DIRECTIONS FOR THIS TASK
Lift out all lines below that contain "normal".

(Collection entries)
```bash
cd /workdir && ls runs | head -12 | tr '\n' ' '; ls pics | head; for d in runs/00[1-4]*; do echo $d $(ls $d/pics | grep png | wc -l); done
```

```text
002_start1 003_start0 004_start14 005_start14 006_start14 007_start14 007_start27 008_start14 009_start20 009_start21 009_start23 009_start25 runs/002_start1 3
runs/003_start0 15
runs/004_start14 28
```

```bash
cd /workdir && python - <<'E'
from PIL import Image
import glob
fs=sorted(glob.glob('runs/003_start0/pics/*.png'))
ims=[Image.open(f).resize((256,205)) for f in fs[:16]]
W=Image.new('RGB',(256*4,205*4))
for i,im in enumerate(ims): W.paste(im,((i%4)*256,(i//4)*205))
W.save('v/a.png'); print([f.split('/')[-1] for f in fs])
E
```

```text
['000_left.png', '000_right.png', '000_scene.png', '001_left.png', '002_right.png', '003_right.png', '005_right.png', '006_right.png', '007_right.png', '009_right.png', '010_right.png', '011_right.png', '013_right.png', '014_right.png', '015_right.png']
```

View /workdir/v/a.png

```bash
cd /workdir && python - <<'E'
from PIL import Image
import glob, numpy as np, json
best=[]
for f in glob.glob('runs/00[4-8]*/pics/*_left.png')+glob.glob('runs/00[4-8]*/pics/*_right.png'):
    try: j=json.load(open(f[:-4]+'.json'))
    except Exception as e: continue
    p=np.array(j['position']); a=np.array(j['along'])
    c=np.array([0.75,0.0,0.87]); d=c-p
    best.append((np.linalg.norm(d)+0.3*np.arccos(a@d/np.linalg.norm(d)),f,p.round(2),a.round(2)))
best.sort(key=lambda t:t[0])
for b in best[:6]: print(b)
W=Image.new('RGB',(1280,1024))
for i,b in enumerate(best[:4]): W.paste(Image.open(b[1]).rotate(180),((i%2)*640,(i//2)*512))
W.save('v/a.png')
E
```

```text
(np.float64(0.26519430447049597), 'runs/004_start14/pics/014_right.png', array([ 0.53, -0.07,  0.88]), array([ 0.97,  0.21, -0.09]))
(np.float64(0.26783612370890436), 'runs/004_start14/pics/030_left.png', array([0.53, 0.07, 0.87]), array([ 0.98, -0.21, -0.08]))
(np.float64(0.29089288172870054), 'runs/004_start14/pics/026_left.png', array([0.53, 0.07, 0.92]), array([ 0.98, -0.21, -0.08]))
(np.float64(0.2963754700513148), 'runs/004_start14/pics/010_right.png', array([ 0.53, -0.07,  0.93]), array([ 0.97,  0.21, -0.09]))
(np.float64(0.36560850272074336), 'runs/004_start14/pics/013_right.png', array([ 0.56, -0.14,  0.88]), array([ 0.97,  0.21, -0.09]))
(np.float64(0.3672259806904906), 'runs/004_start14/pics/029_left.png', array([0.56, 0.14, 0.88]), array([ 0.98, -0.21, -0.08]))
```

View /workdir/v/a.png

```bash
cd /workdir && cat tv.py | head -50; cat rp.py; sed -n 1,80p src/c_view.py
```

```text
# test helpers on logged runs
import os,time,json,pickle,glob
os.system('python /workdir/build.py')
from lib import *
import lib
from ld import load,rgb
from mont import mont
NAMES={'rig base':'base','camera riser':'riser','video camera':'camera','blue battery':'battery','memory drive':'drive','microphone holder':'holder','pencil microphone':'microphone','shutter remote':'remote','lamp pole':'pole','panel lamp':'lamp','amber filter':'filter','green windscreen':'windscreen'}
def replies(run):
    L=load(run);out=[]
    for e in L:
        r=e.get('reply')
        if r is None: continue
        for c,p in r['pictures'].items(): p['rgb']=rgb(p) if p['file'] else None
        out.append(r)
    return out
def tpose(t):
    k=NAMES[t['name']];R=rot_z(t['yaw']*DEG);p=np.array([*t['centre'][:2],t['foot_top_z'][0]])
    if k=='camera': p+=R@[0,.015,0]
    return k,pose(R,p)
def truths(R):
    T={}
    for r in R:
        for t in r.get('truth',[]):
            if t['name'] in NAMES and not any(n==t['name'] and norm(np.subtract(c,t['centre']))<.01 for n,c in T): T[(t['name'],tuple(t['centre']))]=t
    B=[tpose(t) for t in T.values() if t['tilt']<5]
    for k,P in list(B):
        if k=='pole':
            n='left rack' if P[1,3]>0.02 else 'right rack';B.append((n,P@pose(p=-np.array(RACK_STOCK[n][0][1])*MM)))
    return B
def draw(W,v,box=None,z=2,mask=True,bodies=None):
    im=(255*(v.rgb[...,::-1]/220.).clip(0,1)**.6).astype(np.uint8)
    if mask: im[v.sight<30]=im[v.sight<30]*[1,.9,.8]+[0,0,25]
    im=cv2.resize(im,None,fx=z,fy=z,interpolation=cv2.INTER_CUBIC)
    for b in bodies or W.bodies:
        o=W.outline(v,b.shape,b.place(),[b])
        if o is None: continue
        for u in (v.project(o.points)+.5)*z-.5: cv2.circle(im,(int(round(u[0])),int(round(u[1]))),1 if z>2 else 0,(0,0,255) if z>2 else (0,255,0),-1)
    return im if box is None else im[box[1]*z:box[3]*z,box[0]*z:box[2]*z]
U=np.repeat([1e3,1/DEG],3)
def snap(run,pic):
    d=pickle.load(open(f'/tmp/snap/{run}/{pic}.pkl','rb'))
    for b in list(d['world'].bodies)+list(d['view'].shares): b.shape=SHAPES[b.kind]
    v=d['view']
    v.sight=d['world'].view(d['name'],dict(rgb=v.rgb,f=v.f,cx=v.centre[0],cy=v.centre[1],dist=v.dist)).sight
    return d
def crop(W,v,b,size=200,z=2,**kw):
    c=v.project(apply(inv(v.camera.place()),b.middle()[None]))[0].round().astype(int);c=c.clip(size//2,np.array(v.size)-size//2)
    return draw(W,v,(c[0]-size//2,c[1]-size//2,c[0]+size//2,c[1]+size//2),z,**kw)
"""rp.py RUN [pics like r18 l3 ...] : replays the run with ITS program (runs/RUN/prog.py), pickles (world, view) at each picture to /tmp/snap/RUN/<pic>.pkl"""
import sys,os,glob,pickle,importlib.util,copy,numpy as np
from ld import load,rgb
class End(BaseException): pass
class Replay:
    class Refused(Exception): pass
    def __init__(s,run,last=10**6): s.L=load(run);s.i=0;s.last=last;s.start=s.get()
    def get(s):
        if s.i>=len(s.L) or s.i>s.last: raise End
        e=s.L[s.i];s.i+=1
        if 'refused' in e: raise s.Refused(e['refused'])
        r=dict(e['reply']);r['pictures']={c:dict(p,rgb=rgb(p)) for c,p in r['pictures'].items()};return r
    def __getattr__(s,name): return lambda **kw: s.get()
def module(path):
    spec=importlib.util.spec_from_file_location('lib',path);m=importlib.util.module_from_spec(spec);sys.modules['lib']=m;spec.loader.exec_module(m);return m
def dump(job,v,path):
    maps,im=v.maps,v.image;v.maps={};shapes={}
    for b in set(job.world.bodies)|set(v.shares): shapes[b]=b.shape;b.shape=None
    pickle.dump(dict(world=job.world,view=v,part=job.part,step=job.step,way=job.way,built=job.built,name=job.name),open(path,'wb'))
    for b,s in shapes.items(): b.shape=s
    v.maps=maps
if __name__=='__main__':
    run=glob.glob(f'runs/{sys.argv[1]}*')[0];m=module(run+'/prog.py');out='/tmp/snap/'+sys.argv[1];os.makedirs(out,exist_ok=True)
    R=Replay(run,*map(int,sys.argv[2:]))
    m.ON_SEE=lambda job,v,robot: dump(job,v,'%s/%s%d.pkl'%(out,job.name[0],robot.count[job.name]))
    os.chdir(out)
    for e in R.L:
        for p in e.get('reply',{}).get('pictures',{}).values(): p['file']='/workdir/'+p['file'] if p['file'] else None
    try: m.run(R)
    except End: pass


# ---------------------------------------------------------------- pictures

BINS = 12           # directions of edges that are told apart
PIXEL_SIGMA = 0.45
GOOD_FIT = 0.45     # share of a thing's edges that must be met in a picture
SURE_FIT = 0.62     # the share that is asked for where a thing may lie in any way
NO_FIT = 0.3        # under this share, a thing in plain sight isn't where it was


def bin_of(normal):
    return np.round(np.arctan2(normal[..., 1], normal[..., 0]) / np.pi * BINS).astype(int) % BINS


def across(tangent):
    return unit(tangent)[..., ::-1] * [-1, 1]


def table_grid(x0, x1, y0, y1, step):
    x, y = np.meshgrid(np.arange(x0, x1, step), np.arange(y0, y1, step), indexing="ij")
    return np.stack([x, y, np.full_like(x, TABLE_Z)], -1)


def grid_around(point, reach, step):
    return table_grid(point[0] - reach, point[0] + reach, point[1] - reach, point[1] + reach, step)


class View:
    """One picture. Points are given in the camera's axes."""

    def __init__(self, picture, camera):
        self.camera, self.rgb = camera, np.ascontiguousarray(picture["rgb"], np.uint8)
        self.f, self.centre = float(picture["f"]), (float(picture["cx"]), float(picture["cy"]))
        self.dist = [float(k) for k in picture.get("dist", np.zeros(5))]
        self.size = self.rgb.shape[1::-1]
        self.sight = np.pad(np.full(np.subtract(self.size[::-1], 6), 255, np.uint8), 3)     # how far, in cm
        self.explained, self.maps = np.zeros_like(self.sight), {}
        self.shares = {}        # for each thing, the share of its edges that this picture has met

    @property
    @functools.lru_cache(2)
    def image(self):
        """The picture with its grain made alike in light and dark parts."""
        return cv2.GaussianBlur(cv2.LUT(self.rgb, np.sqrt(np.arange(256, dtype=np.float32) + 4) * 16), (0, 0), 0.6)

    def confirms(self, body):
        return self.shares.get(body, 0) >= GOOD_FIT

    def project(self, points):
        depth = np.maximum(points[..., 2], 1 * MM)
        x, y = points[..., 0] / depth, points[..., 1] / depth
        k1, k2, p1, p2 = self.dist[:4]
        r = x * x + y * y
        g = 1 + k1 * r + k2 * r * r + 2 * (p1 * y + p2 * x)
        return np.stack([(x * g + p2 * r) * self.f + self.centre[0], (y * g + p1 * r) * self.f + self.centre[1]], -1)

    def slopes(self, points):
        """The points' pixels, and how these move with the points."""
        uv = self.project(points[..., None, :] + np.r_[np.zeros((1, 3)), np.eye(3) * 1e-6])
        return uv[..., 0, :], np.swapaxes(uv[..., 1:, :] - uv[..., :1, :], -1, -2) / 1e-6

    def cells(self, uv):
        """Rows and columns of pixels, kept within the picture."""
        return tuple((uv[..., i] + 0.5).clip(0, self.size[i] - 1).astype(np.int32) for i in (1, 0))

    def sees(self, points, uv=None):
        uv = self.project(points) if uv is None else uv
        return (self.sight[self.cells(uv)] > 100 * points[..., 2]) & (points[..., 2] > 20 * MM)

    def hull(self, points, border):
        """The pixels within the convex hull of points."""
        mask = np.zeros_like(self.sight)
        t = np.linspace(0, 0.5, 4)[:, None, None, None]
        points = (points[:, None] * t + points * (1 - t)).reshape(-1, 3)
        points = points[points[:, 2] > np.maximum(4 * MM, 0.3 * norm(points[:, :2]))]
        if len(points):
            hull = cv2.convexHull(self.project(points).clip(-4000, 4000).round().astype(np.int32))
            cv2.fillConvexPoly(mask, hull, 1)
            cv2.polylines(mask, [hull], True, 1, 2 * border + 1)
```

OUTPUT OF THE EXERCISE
def bin_of(normal):
    return np.round(np.arctan2(normal[..., 1], normal[..., 0]) / np.pi * BINS).astype(int) % BINS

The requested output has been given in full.